Der Kanton will mit einer universitären Rosskur sparen: Markanter Abbau des Mittelbaus und Kürzung der eh schon knappen Stipendienbeiträge. Ein Schlaglicht ins dunkle Finanzloch.

Die beiden Ernstlis im Regierungsrat übten sich in der hohen Kunst des Nichtssagens und der vagen Andeutungen, doch zumindest eines wurde klar: Der Kanton muss sparen, und zwar massiv. Und das tut er, wen wundert's, auf Kosten derjenigen, die sich eh nicht wehren können, weil sie entweder krank, weniger bemittelt und deshalb auch machtlos sind. Eine Steuererhöhung, die entsprechend ihren Finanzen alle treffen würde, kommt laut Finanzdirektor Eric Honegger nicht in Frage, weil sie "negative Auswirkungen auf das wirtschaftliche Klima und die Standortgunst hat".

Mittelbau angesägt

Und der Regierungsrat war fleissig: mit vielen Folien, Tabellen und ausführlichen Referaten präsentierte er sein bombiges Effort-Sparprogramm, das 300 Massnahmen, wovon vielleicht etwa nur 10 prägend sind, beinhaltet.

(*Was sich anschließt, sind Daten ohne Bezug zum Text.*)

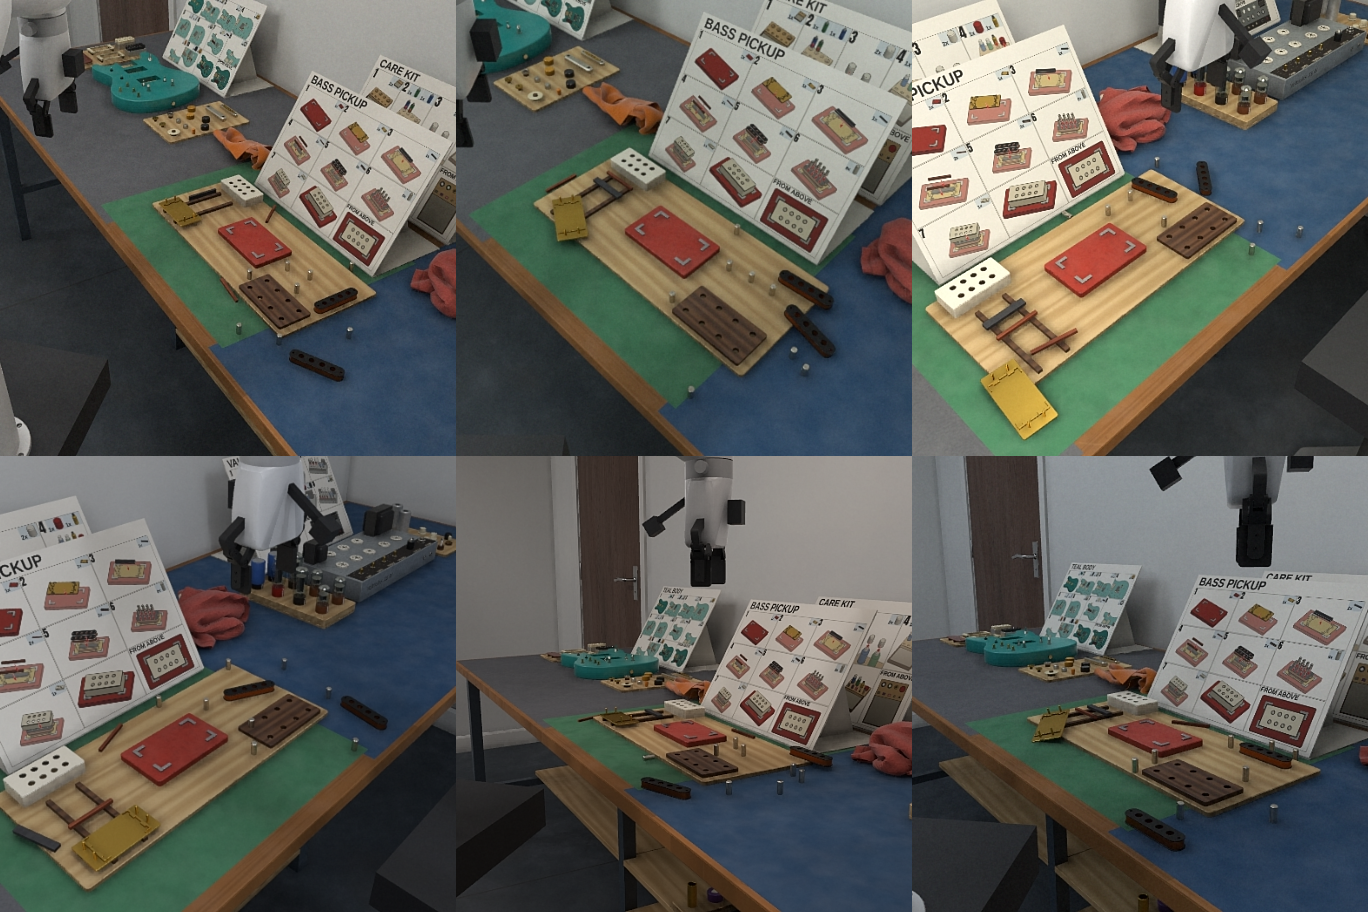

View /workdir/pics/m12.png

Neben den Direktionen der Finanzen und der Gesundheit steuert der Bildungsbereich den grössten Brocken zum Sparpaket der Regierung bei. Insgesamt 58,8 Million Franken sollen eingespart und 196 Stellen bis ins Jahr 2000 abgebaut werden, 58 Stellen, die von 70 Assistentinnen belegt werden, allein an der Uni. Wie, wo und weshalb genau diese Zahl, konnte Ernst Buschor nicht erklären. Man munkelt, um möglichst schnell zu sparen, wollte die Regierung schon Anfang nächsten Jahres 35 Assis entlassen, doch dies wäre zu kurzfristig gewesen. Entlassungen soll es deshalb voraussichtlich erst Mitte 96 geben, dafür dürften dann wohl alle auf einmal den blauen Brief bekommen. "Eine Rosskur", nennt Daniel Schloeth, Kantonsrat der Grünen, dieses mögliche Szenario. Dieses könnte verhindert werden, wenn der Teuerungsausgleich von 1% dem Unipersonal nicht ausbezahlt und die 1-2 Millionen für die gefährdeten 58 Stellen eingesetzt würden. Die Grüne Partei wird in der nächsten Budgetdebatte diesen Antrag stellen. Doch viel Hoffnung besteht nicht: Daniel Schloeth ist schon heute überzeugt, dass der Antrag nicht durchkommen wird.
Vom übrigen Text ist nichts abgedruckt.